UK-based respondents to FCA’s consultation were happy with the proposals, but non-UK firms were not. These so called “Annex II” firms called for modifications such as categorising all such firms as Limited Scope and restricting application of the Conduct Rules. They were particularly concerned that applying COCON to employees who produce regulated commodity benchmarks with market commentary would create tensions with press freedom. FCA appreciates the issue, but is proceeding anyway.
The new rules:
- will assume all benchmark administrators are Core firms, but they will be able to use the waiver process to move to Limited Scope if they meet certain criteria;
- will require Core firms to apply the SMFs of Chair, Partner, CEO and Executive Director as appropriate and where individuals perform those roles. Limited Scope firms will just have the SMF29 function.
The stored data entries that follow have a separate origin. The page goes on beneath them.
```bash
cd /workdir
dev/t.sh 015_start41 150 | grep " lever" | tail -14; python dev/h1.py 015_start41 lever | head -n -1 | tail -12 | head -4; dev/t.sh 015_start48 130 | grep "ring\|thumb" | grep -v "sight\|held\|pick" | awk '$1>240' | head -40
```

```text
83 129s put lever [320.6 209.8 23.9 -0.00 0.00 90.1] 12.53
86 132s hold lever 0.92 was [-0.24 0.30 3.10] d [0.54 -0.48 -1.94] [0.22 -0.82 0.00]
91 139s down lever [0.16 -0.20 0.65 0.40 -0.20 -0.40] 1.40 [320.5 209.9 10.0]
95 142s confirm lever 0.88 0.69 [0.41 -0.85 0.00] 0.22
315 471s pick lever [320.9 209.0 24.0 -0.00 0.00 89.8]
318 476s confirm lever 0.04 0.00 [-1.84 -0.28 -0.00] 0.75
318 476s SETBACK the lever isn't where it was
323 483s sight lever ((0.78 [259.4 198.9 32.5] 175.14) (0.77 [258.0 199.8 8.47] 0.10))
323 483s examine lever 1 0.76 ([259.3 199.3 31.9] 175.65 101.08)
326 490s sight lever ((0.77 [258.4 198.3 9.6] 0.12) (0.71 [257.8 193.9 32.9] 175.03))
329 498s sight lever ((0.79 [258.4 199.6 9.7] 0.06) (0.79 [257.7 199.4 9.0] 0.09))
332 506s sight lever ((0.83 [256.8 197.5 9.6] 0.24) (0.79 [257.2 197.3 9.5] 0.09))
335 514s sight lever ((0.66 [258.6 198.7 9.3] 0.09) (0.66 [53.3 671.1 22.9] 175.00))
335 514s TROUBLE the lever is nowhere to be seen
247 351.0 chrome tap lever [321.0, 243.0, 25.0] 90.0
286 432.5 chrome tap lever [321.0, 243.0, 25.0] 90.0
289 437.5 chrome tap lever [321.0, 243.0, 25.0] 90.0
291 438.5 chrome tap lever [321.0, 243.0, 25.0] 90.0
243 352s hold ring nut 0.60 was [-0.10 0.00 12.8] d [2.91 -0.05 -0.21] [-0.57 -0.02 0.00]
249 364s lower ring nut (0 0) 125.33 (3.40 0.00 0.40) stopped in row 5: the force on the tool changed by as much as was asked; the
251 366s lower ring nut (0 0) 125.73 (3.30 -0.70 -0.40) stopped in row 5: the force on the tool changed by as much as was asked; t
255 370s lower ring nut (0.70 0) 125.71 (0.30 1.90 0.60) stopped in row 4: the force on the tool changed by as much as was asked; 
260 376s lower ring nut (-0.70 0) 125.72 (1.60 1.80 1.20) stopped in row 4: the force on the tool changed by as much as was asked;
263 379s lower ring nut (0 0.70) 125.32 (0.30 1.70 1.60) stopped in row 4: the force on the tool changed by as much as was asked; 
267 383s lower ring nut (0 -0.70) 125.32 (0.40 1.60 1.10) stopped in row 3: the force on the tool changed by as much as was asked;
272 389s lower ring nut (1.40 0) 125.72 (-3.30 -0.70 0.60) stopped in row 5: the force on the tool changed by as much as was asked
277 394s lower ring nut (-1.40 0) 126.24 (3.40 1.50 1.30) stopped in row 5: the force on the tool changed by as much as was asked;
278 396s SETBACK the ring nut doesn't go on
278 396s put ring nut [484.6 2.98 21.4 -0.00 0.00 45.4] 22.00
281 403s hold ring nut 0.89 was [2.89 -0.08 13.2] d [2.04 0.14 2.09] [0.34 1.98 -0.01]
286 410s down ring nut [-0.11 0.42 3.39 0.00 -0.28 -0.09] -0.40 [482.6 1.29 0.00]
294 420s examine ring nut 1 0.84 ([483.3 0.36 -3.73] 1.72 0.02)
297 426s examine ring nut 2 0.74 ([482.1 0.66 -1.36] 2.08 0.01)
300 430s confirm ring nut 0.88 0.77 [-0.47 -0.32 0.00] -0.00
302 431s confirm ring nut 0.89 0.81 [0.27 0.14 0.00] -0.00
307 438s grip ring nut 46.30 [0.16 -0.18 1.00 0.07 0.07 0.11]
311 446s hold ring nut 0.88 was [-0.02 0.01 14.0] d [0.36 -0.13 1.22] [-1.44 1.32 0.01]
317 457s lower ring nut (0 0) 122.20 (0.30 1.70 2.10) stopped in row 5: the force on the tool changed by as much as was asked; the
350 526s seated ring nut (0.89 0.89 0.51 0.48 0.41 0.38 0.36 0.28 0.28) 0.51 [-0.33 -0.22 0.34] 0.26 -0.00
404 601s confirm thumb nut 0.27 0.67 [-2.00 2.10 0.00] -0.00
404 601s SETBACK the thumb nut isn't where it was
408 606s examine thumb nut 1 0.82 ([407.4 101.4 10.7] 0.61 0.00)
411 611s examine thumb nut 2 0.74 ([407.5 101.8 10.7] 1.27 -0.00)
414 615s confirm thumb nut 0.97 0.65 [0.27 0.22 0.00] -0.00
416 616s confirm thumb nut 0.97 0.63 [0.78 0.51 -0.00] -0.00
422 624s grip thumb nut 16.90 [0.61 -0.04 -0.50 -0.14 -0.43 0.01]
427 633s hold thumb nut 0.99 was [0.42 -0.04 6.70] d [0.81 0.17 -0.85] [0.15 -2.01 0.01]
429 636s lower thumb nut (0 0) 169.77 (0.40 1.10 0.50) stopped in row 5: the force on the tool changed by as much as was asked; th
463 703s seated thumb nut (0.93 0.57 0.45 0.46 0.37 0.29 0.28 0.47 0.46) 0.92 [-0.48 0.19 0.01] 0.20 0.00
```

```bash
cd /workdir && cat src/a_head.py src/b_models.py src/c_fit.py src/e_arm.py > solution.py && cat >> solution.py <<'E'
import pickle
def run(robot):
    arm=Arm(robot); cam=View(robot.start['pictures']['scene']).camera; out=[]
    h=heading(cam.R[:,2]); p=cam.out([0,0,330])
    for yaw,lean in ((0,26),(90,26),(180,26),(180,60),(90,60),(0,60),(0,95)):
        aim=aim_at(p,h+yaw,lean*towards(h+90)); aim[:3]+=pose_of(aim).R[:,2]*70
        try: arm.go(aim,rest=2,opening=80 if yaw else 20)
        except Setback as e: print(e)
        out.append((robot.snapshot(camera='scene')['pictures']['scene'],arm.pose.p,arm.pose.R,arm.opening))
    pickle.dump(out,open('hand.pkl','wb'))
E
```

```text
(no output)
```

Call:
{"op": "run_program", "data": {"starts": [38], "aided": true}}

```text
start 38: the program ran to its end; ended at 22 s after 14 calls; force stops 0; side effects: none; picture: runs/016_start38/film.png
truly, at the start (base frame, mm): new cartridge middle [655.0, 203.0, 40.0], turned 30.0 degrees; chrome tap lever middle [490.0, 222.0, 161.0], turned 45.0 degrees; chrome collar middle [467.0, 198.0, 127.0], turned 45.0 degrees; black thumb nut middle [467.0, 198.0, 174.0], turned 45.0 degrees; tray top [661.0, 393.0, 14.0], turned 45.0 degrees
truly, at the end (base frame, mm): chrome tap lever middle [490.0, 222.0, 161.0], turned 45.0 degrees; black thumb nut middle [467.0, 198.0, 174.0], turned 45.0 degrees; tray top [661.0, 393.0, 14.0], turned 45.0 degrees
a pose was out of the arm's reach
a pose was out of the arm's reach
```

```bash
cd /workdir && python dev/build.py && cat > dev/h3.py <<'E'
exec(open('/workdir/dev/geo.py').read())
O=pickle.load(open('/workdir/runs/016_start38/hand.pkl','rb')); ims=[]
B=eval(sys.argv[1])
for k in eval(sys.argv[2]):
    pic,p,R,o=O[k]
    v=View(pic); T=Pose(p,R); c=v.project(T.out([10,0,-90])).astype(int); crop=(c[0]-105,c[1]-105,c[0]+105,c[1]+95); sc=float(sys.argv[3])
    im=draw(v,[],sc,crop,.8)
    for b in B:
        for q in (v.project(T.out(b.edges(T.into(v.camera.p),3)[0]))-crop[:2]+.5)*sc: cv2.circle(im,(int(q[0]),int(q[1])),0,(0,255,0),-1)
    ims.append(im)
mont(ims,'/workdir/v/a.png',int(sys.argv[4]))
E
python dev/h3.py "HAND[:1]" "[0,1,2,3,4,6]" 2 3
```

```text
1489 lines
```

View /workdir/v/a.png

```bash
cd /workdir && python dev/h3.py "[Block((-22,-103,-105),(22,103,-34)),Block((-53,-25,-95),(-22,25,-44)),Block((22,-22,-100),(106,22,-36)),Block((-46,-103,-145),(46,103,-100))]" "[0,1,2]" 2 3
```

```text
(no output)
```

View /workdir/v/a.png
The SMF16 and 17 functions will not be required;
- will require Core firms to allocate 3 prescribed responsibilities – around obligations under the SMR, Conduct Rules and responsibility for financial crime prevention;
- will not apply the Certification Regime to administrators that undertake no other regulated activities;
- will apply the Conduct Rules to all employees except ancillary staff, except for Annex II firms, in relation to whom the rules would apply only in relation to regulated benchmark activities
The effect of this is that, from 7 December, the approved persons regime will apply only to Appointed Representatives.